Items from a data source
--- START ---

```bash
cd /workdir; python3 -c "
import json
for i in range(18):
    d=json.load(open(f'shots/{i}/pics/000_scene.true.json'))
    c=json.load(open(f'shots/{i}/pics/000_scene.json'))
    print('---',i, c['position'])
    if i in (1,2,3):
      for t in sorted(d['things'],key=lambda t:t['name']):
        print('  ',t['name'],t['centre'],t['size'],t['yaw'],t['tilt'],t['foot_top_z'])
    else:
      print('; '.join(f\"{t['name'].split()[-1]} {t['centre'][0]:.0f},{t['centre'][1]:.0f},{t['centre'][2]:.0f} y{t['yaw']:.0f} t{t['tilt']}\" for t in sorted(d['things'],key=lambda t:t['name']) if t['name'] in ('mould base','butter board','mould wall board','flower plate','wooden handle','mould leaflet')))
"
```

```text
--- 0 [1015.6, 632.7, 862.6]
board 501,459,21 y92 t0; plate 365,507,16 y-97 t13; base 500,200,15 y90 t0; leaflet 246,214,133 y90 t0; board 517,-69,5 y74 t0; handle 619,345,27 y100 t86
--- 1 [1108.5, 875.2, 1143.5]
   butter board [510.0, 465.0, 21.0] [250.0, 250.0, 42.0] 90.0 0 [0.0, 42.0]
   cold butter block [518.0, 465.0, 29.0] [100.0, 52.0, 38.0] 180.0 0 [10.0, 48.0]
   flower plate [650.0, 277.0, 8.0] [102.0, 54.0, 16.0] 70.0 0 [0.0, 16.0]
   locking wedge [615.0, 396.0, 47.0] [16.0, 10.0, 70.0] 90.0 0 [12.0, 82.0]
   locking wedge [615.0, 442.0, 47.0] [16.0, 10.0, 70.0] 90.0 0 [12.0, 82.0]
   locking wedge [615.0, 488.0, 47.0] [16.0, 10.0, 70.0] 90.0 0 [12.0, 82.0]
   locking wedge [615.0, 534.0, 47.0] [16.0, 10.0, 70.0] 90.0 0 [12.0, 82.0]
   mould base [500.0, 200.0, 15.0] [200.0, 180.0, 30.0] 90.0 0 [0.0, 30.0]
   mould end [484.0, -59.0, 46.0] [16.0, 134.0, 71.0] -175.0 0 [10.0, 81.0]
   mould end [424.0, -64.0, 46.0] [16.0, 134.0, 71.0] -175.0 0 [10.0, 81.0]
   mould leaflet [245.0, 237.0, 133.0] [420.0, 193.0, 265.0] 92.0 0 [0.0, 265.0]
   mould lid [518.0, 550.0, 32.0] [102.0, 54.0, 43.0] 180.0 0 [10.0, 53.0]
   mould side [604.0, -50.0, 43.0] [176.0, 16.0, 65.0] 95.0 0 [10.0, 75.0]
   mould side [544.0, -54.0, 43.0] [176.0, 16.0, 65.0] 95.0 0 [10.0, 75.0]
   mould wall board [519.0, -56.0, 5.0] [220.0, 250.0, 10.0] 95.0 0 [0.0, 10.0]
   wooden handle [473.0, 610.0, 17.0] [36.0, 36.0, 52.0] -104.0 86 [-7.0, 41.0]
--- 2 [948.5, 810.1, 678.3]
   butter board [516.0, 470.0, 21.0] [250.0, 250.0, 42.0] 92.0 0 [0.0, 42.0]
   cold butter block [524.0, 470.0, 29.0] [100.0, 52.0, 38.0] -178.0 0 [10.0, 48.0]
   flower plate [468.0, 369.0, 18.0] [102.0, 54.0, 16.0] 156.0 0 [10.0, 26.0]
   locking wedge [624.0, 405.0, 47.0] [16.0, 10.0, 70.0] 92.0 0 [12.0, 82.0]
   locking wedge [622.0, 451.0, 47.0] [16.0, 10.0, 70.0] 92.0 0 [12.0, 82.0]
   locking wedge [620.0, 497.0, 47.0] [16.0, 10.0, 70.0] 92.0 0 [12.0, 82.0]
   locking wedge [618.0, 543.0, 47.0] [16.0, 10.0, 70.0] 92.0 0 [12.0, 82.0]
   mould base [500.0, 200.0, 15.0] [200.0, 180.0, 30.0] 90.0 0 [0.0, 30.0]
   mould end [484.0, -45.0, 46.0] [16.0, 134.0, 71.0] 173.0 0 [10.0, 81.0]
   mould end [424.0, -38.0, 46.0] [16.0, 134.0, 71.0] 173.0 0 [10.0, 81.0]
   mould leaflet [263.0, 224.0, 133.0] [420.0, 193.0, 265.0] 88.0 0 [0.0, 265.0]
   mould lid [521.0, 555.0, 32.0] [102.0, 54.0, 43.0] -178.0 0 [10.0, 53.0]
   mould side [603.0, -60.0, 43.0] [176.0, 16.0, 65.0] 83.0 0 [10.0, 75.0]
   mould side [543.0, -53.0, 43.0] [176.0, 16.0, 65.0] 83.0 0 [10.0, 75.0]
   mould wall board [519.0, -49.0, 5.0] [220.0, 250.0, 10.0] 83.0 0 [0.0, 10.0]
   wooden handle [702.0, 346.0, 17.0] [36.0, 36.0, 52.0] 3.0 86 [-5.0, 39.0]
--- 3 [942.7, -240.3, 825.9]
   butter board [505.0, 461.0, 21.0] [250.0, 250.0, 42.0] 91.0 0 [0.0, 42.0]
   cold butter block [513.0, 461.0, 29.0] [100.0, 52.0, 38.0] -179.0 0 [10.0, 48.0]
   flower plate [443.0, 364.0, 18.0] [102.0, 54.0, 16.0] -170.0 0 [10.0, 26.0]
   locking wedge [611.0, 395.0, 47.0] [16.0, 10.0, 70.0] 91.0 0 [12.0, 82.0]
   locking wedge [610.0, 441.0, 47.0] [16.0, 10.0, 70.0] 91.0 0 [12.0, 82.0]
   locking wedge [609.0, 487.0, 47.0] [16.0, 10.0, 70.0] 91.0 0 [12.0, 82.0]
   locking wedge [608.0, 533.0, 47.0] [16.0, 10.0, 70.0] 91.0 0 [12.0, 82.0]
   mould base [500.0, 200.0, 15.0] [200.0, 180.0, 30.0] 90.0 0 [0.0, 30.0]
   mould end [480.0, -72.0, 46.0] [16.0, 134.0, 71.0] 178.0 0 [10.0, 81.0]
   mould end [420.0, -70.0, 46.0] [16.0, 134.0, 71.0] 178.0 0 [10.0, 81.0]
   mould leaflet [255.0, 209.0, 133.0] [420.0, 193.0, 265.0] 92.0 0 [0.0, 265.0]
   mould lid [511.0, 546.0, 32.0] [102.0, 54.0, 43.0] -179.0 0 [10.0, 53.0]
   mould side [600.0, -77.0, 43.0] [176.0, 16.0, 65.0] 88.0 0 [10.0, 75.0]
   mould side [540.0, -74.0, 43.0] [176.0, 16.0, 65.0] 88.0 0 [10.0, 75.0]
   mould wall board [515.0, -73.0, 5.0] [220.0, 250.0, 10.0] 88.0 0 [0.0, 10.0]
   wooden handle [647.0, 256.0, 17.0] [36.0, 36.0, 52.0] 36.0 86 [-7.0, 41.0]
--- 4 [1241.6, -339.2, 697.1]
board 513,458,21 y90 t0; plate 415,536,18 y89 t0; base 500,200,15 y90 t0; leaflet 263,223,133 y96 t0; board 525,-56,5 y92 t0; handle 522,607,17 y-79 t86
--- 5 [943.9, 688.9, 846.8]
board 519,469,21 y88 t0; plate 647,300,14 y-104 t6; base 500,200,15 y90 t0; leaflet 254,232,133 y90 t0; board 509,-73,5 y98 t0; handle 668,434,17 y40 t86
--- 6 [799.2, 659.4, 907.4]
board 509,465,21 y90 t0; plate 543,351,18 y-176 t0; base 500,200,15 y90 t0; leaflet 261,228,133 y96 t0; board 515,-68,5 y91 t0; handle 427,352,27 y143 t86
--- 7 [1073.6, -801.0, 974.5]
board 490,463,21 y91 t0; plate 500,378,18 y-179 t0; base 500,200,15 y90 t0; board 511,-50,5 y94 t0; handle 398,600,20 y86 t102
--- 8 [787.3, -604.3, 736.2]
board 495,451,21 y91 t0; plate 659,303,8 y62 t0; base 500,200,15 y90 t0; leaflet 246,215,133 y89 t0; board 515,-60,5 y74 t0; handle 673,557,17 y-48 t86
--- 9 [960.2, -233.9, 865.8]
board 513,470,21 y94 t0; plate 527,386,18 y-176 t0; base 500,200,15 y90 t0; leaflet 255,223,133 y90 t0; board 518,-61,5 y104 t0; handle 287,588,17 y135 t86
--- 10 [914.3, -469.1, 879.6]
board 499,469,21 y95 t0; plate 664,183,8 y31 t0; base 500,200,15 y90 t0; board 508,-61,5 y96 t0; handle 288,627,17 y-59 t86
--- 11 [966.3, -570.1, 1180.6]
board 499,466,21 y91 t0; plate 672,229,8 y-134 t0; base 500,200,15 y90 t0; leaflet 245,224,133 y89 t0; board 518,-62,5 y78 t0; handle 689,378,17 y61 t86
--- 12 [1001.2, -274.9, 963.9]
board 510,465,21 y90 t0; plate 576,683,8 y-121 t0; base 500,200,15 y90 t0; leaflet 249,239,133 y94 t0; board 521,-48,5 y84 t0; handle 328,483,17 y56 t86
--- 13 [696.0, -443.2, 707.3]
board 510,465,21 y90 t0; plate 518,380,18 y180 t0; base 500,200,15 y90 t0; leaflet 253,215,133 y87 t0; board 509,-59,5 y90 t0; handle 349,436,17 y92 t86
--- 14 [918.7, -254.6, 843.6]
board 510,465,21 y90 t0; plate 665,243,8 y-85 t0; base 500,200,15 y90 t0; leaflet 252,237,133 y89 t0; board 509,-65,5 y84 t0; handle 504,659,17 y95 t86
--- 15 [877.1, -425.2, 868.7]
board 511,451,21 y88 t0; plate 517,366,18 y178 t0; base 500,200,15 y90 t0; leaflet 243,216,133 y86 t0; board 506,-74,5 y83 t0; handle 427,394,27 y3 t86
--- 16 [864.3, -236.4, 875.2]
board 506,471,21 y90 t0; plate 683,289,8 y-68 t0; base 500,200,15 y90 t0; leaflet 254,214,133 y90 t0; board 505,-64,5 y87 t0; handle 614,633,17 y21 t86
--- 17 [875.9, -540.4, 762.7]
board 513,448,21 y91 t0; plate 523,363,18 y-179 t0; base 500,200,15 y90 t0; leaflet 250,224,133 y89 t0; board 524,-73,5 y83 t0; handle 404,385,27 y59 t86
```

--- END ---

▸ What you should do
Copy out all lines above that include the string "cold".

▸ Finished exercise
   cold butter block [518.0, 465.0, 29.0] [100.0, 52.0, 38.0] 180.0 0 [10.0, 48.0]
   cold butter block [524.0, 470.0, 29.0] [100.0, 52.0, 38.0] -178.0 0 [10.0, 48.0]
   cold butter block [513.0, 461.0, 29.0] [100.0, 52.0, 38.0] -179.0 0 [10.0, 48.0]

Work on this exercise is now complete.